As the North American Free Trade Agreement, known as NAFTA, approaches its 25th anniversary, the truth is being politically distorted. Just judging by the results of individual American states, it has been an undeniable success: 32 states declare Canada as their largest export market while six others — including Texas and California — count Mexico as theirs.
But the Trump administration’s focus on negotiating a “better deal” for the U.S. now has states, along with Canada and Mexico, justifiably concerned: Why accept a lesser regional pact vs. the alternatives? This is clearly troubling for Canada, which, up until China surpassed it last year, was the largest and most balanced trade partner with the U.S since the 1950s — with or without NAFTA.
Has NAFTA delivered on its promises? It sure looks that way, as phased-out tariffs boosted economic output and lowered consumer prices for a market now serving about 490 million people.
For the U.S., the Congressional Research Service concluded that manufacturing jobs that moved to Mexico in the automotive, textile, computer and electrical appliance industries have been more than offset by significant job gains in the services sector.
Ultimately, it is the rise of cross-border supply chains improving American competitiveness for all of these industries that is the largest contribution of the trade agreement, especially for automobile production by U.S. companies.
For Mexico, the biggest payoff unquestionably has been the huge surge in foreign investment that, in addition to creating manufacturing jobs, significantly boosted its tourism industry while accelerating the modernization of its previously protectionist economy.
But NAFTA has yet to reduce the levels of poverty: Although the industrialized maquiladora zone has seen wages improve, the national averages still lag those of non-NAFTA countries such as Brazil and Chile.
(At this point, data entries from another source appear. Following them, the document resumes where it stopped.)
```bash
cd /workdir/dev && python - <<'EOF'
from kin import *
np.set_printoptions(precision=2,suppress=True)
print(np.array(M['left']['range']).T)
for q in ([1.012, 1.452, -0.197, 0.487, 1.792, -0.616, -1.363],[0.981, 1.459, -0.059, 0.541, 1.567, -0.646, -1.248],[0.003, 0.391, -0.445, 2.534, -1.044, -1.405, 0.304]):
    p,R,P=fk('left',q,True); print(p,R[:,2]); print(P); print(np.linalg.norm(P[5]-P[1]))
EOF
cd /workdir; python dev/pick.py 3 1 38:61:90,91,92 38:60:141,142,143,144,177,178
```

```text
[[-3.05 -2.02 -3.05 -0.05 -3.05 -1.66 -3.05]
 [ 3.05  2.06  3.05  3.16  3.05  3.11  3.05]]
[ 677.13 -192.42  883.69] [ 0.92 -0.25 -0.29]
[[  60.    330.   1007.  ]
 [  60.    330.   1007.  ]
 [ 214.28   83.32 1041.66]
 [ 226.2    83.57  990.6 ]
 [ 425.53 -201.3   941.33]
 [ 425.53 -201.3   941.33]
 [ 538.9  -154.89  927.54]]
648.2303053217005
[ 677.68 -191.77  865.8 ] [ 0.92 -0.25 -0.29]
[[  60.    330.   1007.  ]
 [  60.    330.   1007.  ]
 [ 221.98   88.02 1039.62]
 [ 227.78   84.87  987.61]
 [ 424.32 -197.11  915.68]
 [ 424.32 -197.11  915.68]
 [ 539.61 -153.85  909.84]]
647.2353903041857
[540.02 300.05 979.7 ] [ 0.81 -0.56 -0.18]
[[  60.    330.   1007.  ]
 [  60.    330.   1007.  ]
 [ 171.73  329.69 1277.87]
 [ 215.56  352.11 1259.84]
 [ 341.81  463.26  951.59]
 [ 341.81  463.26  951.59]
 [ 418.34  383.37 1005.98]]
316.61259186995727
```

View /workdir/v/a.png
For Canada, the relationship stayed mutually beneficial but not markedly more than before as the positive impact of NAFTA on its midsized companies was offset by the sharp reduction in manufacturing jobs to the benefit of Mexico.
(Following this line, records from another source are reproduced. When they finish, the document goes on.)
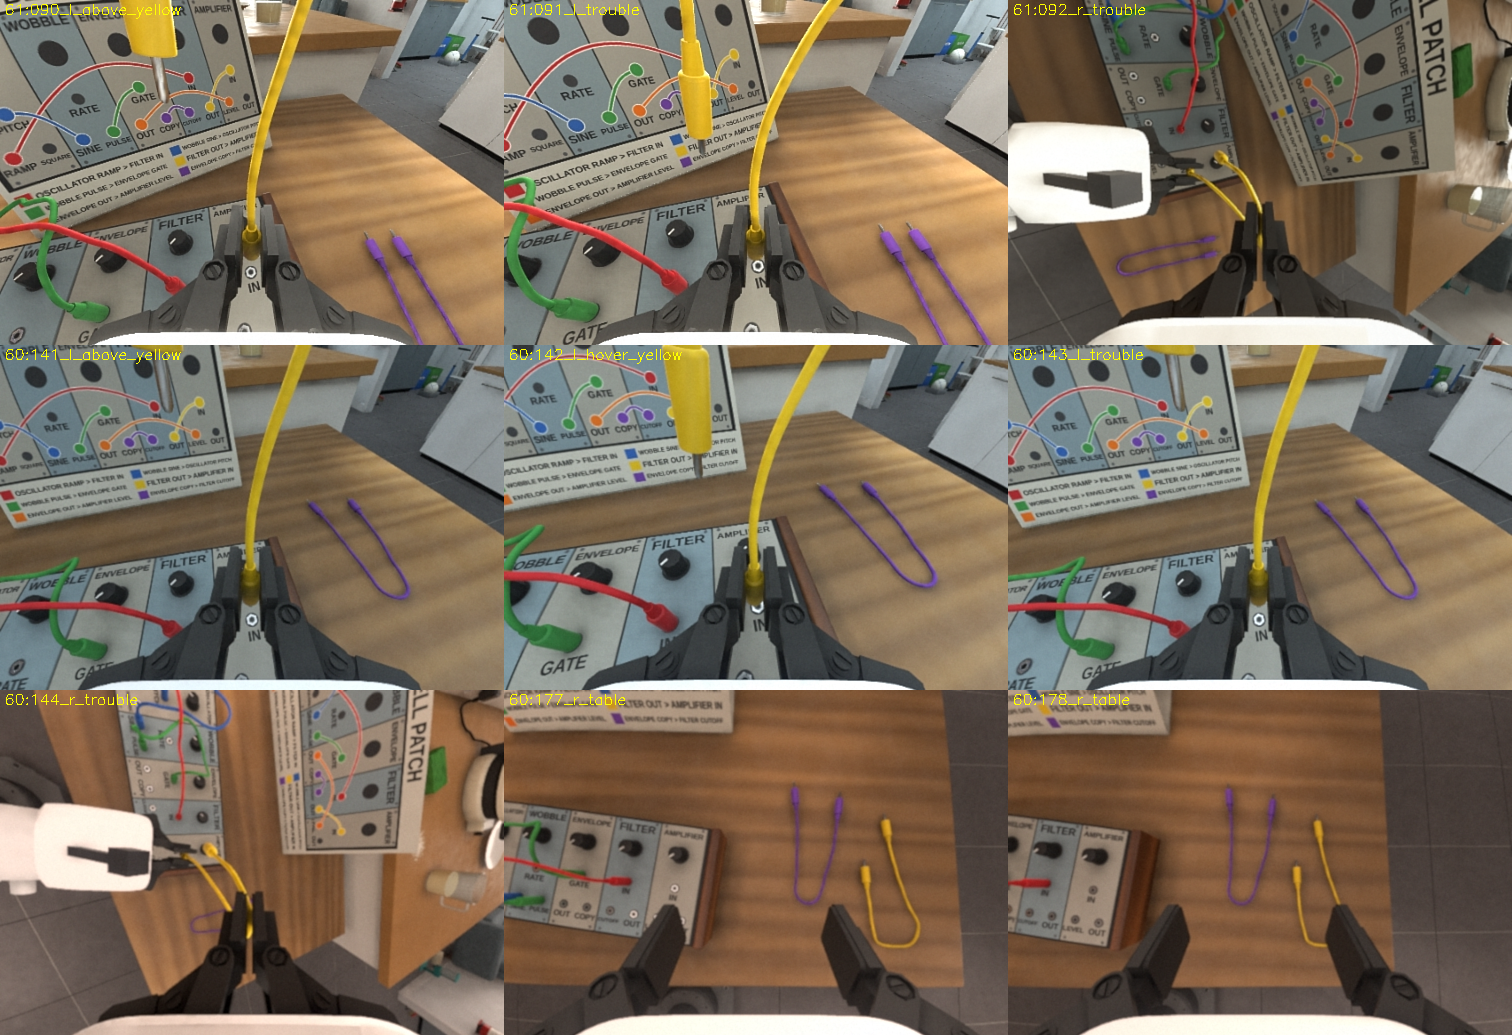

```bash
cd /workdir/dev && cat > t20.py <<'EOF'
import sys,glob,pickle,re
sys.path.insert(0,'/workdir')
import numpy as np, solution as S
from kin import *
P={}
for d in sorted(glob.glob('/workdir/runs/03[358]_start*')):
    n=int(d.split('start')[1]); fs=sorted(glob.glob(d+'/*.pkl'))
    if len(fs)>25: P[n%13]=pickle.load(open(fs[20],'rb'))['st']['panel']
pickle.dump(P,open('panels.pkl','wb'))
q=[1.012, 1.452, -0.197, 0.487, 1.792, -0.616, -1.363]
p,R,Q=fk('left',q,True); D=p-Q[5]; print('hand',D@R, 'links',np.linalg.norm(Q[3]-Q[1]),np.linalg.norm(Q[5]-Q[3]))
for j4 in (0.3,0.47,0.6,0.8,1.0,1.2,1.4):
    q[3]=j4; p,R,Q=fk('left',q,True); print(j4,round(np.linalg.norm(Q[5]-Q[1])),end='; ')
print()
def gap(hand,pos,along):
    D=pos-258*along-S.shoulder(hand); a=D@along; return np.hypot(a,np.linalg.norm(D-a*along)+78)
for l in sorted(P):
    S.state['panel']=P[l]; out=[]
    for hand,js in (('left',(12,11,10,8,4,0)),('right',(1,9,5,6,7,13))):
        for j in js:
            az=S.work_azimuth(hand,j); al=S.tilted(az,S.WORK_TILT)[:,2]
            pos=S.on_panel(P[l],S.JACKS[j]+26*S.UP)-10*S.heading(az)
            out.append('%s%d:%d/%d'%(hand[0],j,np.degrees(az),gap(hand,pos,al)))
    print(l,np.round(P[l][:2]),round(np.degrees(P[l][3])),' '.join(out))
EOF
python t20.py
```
The World Bank estimates that since the inception of NAFTA, Canada’s trade-dependency factor — defined as the average between all global imports and exports as a percentage of GDP — stayed unchanged at 32 percent while Mexico’s jumped from 15 to 38 percent. The American factor moved from 10 to 13 percent, but mostly because of China.
Hence, the recent decision to impose tariffs on Canadian steel and aluminum is baffling. Since the U.S. had an $8.4 billion trade surplus (rather than the mistakenly declared deficit) with Canada last year — mostly due to the services sector — why risk facing retaliatory tariff barriers?
If the Trump administration’s thinking is colored by the real and serious trade deficit problem originating mostly in China, antagonizing the NAFTA partners is sadly misguided.
Looking ahead, there are two areas in need of improvement, one of greater importance for each of America’s partners.
The first one is improving exchange-rate stability in the trading zone. This problem is more acute for Mexico, which has seen its peso depreciate since the Great Recession of 2008. Illuminating whether and how America’s own monetary policy exacerbated the peso’s decline would be very useful and potentially point to a remedy, as such a weaker currency makes American imports look much more expensive, causing larger trade deficits as a result.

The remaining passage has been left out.